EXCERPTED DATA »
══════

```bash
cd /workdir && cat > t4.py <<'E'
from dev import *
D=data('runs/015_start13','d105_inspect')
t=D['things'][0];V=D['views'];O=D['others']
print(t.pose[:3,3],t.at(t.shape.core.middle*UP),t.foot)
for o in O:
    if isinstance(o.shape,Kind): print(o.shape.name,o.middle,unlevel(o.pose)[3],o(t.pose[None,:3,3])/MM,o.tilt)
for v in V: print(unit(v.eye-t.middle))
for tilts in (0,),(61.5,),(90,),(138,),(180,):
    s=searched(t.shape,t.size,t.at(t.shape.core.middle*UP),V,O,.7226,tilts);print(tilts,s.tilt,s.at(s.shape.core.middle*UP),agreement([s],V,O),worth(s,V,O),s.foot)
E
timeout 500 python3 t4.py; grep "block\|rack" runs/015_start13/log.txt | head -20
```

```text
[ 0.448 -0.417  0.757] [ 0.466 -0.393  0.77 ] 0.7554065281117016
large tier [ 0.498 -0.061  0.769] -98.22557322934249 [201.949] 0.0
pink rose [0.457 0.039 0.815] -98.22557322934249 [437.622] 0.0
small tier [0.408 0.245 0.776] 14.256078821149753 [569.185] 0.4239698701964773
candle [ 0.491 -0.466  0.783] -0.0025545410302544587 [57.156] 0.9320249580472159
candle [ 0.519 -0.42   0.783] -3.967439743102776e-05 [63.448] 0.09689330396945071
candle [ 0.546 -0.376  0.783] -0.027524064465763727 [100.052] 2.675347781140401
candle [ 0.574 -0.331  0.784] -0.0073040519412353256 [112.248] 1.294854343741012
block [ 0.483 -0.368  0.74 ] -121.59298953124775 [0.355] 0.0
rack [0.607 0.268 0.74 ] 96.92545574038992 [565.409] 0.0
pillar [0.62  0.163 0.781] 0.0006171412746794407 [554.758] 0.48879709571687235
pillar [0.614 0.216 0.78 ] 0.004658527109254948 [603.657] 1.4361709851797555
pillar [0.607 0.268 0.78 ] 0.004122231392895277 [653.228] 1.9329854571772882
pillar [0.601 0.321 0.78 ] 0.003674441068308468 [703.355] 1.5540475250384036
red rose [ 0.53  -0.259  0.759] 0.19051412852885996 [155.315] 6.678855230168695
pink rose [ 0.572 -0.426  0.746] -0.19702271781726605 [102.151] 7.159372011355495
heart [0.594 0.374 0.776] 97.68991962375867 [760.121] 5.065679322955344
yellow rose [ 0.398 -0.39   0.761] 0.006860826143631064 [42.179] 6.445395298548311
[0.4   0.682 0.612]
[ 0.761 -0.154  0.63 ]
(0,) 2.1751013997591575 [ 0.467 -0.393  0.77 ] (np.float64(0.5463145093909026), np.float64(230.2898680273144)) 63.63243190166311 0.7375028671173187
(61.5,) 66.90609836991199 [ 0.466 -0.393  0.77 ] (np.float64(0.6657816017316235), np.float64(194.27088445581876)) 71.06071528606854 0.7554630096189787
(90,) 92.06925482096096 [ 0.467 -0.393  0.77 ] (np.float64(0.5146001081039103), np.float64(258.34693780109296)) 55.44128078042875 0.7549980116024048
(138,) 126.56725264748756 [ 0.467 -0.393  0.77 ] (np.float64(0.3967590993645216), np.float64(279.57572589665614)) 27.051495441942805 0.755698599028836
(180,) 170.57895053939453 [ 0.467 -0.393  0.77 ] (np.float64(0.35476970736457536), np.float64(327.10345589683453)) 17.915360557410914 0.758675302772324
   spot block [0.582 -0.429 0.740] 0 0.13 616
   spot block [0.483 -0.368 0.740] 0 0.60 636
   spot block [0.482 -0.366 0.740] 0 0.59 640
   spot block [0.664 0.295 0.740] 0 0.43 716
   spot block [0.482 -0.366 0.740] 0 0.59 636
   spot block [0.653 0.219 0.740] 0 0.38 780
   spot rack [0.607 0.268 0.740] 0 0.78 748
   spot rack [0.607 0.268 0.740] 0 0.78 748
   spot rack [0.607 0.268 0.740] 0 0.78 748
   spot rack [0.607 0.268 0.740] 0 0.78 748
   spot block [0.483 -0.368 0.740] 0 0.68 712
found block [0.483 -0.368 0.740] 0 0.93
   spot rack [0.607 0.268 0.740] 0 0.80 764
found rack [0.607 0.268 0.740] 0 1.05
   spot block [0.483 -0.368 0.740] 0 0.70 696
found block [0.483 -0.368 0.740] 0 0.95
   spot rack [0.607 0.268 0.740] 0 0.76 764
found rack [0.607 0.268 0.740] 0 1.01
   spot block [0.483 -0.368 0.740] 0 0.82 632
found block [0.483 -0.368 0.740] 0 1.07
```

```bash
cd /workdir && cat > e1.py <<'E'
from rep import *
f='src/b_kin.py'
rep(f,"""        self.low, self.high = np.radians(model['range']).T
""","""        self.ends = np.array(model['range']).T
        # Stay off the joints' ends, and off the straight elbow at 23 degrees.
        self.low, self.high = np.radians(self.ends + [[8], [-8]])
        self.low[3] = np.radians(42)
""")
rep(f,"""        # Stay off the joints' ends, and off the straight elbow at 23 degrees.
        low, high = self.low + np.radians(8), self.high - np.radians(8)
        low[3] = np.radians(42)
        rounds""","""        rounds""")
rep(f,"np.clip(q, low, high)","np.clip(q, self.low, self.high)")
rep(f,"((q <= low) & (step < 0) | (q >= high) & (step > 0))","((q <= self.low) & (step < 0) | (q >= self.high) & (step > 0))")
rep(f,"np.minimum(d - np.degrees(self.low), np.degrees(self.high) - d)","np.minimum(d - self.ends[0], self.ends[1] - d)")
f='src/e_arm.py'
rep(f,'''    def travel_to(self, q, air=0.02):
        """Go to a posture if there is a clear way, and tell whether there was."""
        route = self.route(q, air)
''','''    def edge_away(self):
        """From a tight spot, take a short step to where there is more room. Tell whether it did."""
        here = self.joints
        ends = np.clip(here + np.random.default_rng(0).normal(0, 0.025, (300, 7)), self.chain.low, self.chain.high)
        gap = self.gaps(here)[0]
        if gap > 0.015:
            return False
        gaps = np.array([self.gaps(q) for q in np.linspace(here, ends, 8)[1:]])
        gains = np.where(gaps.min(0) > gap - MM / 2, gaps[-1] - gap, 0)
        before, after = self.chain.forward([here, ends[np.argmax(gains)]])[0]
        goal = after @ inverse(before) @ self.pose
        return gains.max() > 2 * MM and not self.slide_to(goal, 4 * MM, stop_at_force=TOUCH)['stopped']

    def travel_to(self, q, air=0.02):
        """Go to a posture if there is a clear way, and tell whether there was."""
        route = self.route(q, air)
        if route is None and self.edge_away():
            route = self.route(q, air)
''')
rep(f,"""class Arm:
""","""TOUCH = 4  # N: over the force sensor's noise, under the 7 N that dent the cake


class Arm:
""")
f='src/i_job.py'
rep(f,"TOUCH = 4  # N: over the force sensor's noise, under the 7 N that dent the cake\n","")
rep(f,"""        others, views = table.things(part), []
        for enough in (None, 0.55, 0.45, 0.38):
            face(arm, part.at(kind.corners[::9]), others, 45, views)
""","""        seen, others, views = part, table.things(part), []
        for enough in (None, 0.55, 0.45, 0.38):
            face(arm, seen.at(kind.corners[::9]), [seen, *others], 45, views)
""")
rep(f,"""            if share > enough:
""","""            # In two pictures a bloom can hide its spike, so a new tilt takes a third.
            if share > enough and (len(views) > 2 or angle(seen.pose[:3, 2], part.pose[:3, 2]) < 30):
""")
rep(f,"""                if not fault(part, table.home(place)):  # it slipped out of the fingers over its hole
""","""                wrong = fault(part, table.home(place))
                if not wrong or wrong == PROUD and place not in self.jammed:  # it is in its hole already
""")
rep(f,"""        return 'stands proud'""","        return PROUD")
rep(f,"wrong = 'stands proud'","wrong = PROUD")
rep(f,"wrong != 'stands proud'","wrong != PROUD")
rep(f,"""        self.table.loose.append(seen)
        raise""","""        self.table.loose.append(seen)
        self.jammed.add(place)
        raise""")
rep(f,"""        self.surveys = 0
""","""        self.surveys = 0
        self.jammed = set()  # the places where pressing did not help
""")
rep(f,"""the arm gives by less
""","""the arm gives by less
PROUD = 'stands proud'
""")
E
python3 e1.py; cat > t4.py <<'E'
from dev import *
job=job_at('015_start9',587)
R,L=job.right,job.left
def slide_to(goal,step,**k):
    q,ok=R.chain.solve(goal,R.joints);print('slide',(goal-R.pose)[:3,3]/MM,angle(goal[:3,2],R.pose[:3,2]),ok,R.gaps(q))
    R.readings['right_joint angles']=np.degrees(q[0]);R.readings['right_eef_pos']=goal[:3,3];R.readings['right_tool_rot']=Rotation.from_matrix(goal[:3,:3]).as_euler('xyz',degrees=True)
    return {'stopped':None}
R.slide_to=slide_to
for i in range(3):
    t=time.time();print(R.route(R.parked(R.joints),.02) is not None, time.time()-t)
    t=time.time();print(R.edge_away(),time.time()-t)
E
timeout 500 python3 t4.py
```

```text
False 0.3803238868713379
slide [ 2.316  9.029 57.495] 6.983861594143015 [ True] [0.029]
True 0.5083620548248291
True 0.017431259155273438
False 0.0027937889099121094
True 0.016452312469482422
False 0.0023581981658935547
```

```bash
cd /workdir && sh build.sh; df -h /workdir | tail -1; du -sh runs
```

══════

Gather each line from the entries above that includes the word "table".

rep(f,"""        others, views = table.things(part), []
""","""        seen, others, views = part, table.things(part), []
rep(f,"""                if not fault(part, table.home(place)):  # it slipped out of the fingers over its hole
""","""                wrong = fault(part, table.home(place))
rep(f,"""        self.table.loose.append(seen)
        raise""","""        self.table.loose.append(seen)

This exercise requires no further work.